Banking Sector is devoted to holding and investing of financial assets. Commercial Banks engage themselves in loan-making and deposit-taking providing services to individuals and businesses. Investment Banks offer services to institutional investors and large companies acting as an intermediary between investors in securities and issuers of securities. There also exists a third category of banks, the infamous Universal Banks which offer services of both, Commercial and Investment Banks. Going back in time to 1933 when The Glass-Steagall Act was passed as a response to the crisis of the 1920's. The purpose of the act was to prevent fraud. The precursor to today's Citibank, The National City Bank failed to reveal negative information pertaining to bad Latin American loans which it sold to investors. There was a widespread condemnation. An act was passed to curb a number of abuses including the investment of their own assets in securities by banks which consequently risked their deposits. However, the act is remembered primarily for forcing banks to choose between commercial banking and investment banking. Fast forward to 1999 when the increasingly competitive financial environment led to relaxations in the provision of the act that inhibited the mingling of commercial and investment banks. A midnight deal was struck to promote the soundness of US banks and to ensure the protection of consumers' rights. Consequently, many commercial banks merged with investment banks and many investment banks diversified their financial services. The very purpose of enactment of the Glass-Steagall Act became the purpose of its repeal allowing banks to become "too big to fail".

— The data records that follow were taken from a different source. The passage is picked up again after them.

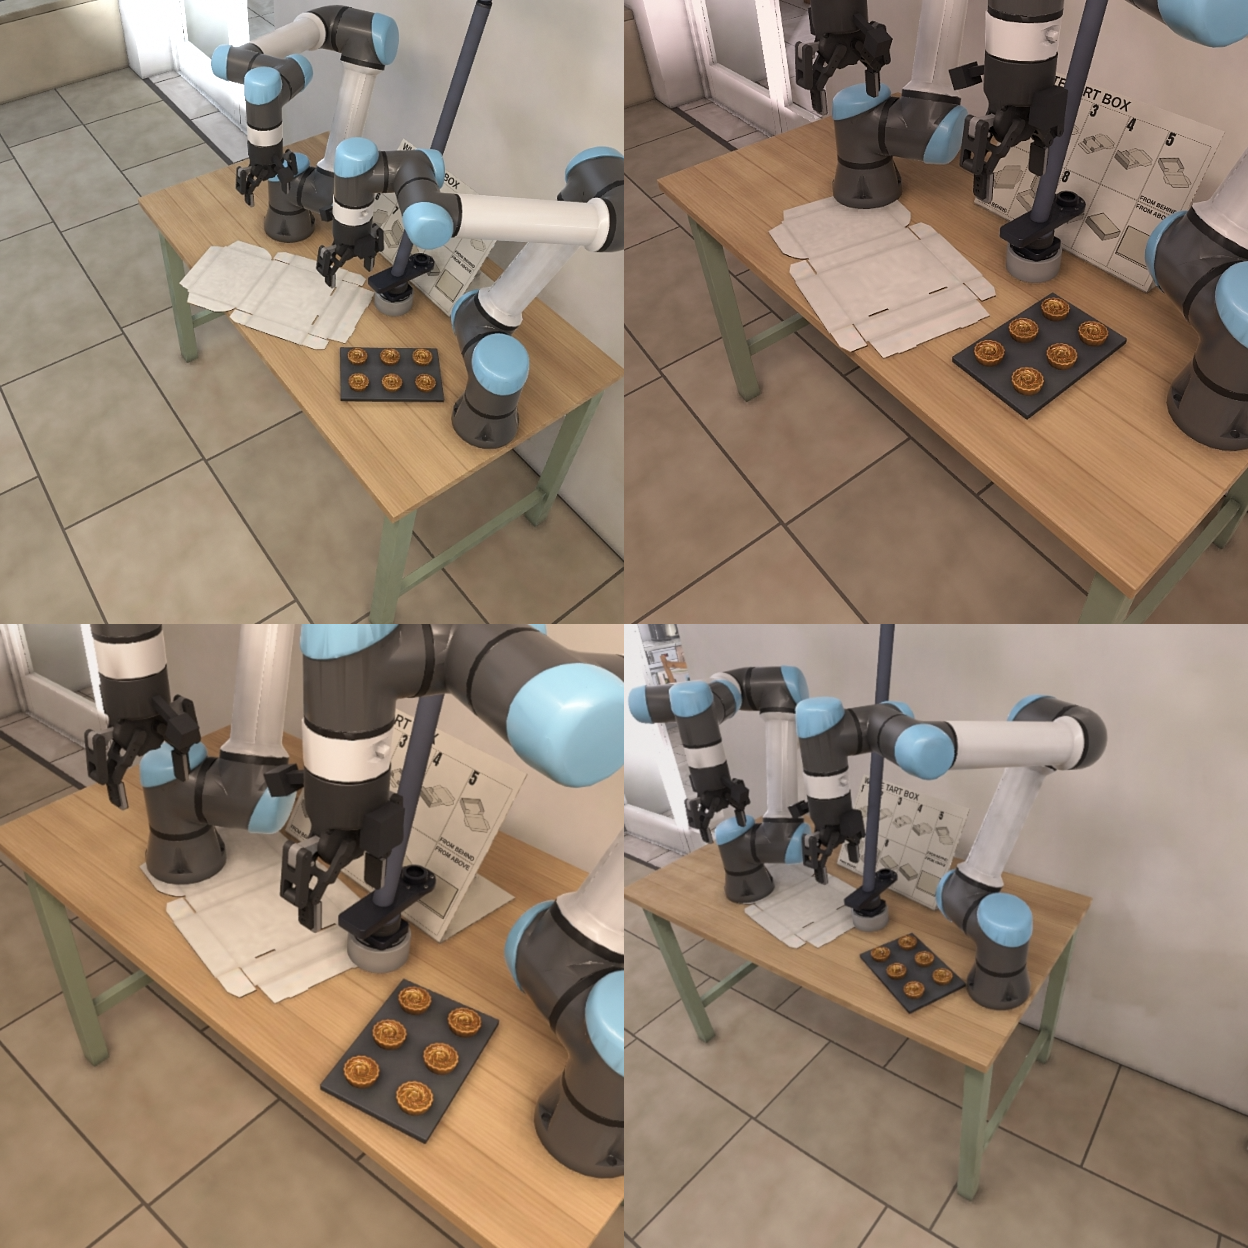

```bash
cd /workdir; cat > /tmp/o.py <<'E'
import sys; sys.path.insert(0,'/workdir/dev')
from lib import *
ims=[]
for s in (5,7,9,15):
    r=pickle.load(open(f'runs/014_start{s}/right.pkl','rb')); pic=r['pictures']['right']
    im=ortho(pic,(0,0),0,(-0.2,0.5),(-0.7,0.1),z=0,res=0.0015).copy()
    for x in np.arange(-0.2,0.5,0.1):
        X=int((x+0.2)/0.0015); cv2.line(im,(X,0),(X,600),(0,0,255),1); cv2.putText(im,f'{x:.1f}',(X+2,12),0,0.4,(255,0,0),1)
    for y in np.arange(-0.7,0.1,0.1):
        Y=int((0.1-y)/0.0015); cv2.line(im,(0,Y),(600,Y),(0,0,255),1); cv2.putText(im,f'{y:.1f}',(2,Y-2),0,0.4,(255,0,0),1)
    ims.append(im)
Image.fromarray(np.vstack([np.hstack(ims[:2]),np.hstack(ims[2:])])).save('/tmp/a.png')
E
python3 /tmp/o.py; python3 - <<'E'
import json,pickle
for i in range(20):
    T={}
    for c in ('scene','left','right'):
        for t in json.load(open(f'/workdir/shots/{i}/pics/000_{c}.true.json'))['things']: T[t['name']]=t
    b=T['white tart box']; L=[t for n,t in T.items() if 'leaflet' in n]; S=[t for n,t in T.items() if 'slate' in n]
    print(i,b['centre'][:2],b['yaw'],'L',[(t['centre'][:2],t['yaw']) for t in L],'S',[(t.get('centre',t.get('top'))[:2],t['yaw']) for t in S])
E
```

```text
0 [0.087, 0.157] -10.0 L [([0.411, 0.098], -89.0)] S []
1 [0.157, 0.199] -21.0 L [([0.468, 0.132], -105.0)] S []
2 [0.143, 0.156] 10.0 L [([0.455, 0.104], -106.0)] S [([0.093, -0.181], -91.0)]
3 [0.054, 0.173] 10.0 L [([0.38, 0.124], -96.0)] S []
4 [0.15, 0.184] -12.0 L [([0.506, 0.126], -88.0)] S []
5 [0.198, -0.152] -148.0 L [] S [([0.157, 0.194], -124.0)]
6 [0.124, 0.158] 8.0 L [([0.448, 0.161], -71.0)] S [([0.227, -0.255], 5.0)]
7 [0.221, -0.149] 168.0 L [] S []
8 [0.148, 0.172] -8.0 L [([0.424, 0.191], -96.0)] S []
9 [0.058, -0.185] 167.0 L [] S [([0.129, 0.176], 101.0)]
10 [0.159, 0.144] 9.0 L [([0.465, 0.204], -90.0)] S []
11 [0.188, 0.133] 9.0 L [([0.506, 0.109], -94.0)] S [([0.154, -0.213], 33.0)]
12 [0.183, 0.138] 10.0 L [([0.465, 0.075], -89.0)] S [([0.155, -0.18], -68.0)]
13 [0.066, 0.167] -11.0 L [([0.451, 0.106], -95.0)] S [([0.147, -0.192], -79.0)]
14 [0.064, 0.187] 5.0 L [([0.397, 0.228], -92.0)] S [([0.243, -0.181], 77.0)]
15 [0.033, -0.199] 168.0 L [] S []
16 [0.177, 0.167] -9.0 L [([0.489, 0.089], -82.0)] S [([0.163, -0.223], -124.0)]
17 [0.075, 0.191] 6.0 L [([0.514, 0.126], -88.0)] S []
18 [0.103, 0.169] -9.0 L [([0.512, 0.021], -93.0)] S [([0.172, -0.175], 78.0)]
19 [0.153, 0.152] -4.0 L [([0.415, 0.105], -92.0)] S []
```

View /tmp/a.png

The financial crisis that occurred in 2008 illustrated the delicate ties that exist between the financial side and the real side of the economy. The collapse of the 'dot-com bubble' in the early years of the century led to macroeconomic threat and emergent recession. The bubble that was created as a result of growing speculation-based investments based on faulty assumptions in Internet-based companies in the late 1990s ultimately burst when the capital dried up. Investors were overlooking the traditional valuation fundamentals. The consequent stock market crash forced many companies to shut down. The Federal Reserve responded by reducing interest rates aggressively. The LIBOR rate fell. The economy was healthy again. This combination of drastically reduced interest rates and a stable economy led to an unprecedented boom in the housing market. The housing prices in the US rose noticeably and accelerated dramatically as rates of interest plummeted. This made investors hungry for higher-yielding alternatives. These hungry investors preyed upon the bright macroeconomic prospects and enhanced their risk tolerance levels.